Bella’s big toes are becoming a major problem.
We are now on the fourth infection in a row.
It looks as if she may need to have a very painful procedure done in which her big toe toenails are permanently redirected.
For Bella, as always, it will be a bit more complicated – most likely requiring her to remain in the hospital overnight in order to safeguard her from infection. Not to mention, since pain meds will most likely be needed for her, it will be important to closely regulate these as many types of pain meds cause stress to the heart and Bella cannot afford for this to happen. Her kid heart already works unbelievably and abnormally hard to support an adult kidney.
And. of course, there is the recovery. Days on end of not walking. Again.
So, can I just vent here for a minute?
I am pissed.
That is just the simple truth of it.
Why can’t it just be my toes instead?
Why can I not drink some potion from a glorious little crystal, Disney designed locket and take this on for her?!?

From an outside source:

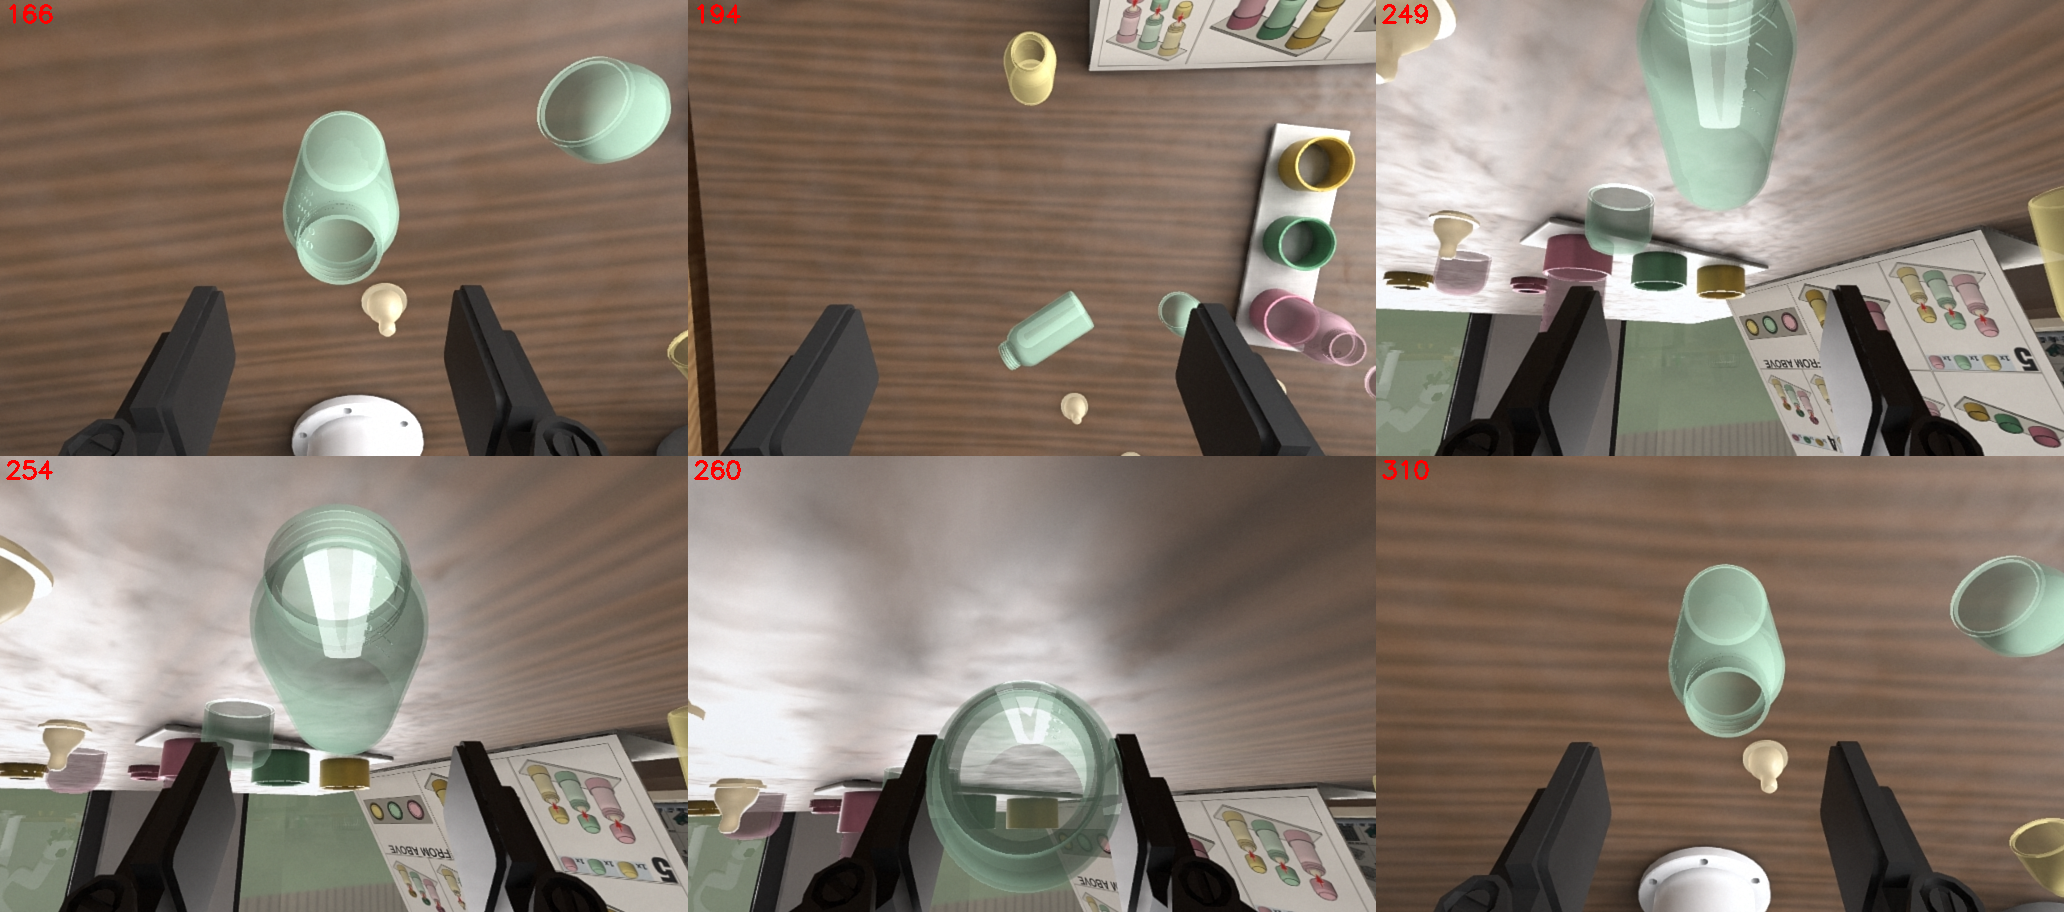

Martin and I both just get teary-eyed as we wonder why on earth our daughter has to endure so much.
And there has just been no reprieve. It just keeps coming.
I am not even capable of hoping that an end will be in sight.
I am her mom. And I am a woman of faith.
I am capable of holding this for my Bella, knowing that my God holds me.
Please keep us in your thoughts and prayers as we gather information and make arrangements for Bella’s procedure.
5 thoughts on “Toes”
Praying for Bella, momma, and dad.
Huge hugs to you and your sweet family. No little girl should have to endure this and I don’t blame you for being pissed. I would be too and I doubt if I could handle it with as much grace and faith as you have. Through all this, you and Bella are an inspiration to many. This journey is not in vain, my friend.
Praying for all of you. I know what you mean about wanting to take her pain. It is a mother’s pain to be helpless in the face of her child’s suffering.